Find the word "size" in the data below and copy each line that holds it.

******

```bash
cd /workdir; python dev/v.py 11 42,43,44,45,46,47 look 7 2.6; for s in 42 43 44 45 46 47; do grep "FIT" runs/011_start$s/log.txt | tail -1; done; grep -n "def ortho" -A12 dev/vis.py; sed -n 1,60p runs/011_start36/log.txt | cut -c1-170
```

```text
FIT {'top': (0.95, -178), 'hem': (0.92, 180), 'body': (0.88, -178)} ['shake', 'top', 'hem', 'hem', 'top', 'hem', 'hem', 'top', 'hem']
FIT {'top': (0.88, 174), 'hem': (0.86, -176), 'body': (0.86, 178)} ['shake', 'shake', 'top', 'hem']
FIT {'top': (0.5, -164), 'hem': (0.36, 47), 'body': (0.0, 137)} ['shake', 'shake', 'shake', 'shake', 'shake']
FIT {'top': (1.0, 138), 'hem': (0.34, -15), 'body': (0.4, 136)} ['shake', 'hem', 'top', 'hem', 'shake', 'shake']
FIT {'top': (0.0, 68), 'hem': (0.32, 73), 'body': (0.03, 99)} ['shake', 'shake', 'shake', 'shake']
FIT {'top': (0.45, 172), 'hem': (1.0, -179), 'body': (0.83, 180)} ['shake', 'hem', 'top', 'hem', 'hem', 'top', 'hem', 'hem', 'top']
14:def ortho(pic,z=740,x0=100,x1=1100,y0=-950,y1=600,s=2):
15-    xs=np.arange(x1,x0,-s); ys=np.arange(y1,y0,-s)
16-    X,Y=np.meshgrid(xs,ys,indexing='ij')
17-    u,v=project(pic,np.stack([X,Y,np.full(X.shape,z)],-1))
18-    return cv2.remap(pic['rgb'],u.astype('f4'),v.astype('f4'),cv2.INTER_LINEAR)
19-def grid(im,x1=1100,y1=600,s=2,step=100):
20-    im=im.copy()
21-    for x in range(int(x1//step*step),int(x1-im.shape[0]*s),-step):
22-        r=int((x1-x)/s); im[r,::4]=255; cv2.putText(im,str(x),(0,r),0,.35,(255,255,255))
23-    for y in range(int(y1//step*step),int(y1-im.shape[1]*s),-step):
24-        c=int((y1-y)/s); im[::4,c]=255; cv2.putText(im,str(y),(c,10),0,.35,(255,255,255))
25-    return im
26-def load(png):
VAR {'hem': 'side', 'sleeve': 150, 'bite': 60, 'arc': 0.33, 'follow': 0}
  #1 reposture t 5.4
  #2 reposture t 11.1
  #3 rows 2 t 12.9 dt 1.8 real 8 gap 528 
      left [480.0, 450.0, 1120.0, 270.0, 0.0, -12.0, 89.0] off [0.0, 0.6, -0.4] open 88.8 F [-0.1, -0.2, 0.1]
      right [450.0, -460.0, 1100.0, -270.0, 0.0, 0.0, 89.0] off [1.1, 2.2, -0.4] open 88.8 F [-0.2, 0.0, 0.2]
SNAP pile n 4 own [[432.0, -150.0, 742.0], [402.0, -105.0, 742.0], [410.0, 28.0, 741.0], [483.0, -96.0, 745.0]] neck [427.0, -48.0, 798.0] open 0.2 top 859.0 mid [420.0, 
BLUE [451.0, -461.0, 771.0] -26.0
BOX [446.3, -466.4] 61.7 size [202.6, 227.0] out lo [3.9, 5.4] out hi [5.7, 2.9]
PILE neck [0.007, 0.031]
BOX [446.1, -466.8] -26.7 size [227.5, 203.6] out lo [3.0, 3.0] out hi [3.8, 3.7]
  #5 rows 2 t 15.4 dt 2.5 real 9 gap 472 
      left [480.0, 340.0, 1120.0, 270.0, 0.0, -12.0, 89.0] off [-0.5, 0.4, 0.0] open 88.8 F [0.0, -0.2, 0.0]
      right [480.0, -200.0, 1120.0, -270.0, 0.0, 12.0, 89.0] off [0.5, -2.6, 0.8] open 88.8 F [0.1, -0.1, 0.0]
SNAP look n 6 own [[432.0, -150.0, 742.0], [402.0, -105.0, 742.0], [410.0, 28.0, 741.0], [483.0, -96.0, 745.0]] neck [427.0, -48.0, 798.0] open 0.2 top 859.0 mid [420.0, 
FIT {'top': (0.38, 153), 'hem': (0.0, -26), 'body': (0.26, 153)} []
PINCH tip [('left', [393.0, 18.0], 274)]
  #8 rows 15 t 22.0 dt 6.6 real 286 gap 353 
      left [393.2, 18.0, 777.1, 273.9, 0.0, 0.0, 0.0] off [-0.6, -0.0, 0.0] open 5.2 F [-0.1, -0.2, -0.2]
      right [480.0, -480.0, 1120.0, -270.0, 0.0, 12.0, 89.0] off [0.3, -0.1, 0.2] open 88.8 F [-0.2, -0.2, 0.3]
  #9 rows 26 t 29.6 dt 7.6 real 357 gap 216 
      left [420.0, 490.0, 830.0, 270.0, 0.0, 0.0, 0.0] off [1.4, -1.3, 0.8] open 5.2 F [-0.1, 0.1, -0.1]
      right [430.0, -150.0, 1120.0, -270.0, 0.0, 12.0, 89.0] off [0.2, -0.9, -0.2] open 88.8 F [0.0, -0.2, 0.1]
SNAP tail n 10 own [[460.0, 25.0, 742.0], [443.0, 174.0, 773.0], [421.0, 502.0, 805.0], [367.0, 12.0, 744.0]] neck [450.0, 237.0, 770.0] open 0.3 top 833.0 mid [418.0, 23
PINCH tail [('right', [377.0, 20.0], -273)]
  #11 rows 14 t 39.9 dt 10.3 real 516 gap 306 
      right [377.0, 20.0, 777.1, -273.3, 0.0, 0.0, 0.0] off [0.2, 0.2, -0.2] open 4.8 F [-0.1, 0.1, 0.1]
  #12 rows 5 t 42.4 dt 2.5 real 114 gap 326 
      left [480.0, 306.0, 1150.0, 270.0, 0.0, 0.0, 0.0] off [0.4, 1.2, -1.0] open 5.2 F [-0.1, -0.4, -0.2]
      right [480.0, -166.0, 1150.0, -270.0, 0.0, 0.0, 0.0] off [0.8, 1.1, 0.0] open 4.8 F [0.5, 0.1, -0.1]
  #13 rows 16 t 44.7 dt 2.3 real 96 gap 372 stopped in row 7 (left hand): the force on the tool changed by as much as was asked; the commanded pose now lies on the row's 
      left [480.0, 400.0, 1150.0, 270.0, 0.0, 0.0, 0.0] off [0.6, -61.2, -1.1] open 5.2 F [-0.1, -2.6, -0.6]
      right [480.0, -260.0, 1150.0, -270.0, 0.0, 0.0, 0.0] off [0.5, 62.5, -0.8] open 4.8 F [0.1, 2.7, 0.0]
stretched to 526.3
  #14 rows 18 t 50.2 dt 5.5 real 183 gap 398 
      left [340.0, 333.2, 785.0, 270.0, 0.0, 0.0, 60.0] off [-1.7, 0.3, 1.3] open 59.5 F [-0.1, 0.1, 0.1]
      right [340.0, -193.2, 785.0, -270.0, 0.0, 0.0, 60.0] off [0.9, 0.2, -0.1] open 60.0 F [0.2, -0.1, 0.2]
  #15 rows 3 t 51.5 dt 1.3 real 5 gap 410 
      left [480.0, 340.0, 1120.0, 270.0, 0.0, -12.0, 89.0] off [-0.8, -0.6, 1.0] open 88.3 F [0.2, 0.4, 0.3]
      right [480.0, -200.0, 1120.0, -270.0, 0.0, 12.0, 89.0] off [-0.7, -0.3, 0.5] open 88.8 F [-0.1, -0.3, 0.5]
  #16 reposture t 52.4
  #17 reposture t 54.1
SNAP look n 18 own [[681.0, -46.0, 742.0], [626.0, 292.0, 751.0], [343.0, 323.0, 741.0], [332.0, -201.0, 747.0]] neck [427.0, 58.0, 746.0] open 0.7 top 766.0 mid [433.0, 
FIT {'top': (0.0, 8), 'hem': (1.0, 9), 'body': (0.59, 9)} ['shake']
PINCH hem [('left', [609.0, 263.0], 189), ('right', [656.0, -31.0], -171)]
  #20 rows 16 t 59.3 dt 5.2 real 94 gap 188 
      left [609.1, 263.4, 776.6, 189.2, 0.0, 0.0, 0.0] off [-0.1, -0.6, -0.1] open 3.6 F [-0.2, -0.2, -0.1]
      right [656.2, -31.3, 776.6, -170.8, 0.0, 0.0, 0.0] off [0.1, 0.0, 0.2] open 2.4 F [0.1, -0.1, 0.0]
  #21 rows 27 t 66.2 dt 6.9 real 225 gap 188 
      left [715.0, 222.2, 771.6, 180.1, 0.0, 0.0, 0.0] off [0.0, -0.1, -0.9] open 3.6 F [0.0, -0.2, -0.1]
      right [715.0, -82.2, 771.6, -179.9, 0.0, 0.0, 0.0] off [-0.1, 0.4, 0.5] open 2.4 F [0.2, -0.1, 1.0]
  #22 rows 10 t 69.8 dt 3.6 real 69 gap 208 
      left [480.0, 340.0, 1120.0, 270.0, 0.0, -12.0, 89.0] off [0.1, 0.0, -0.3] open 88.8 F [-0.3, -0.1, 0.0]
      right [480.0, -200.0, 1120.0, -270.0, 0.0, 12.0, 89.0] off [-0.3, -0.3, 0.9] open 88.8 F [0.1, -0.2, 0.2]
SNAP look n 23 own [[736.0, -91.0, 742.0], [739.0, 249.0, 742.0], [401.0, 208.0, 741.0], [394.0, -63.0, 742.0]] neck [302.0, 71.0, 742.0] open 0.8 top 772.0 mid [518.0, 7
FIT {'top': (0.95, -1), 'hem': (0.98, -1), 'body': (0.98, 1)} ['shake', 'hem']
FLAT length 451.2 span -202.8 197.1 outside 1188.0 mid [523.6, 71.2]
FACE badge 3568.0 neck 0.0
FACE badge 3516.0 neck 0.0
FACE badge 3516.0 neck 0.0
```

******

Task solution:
BOX [446.3, -466.4] 61.7 size [202.6, 227.0] out lo [3.9, 5.4] out hi [5.7, 2.9]
BOX [446.1, -466.8] -26.7 size [227.5, 203.6] out lo [3.0, 3.0] out hi [3.8, 3.7]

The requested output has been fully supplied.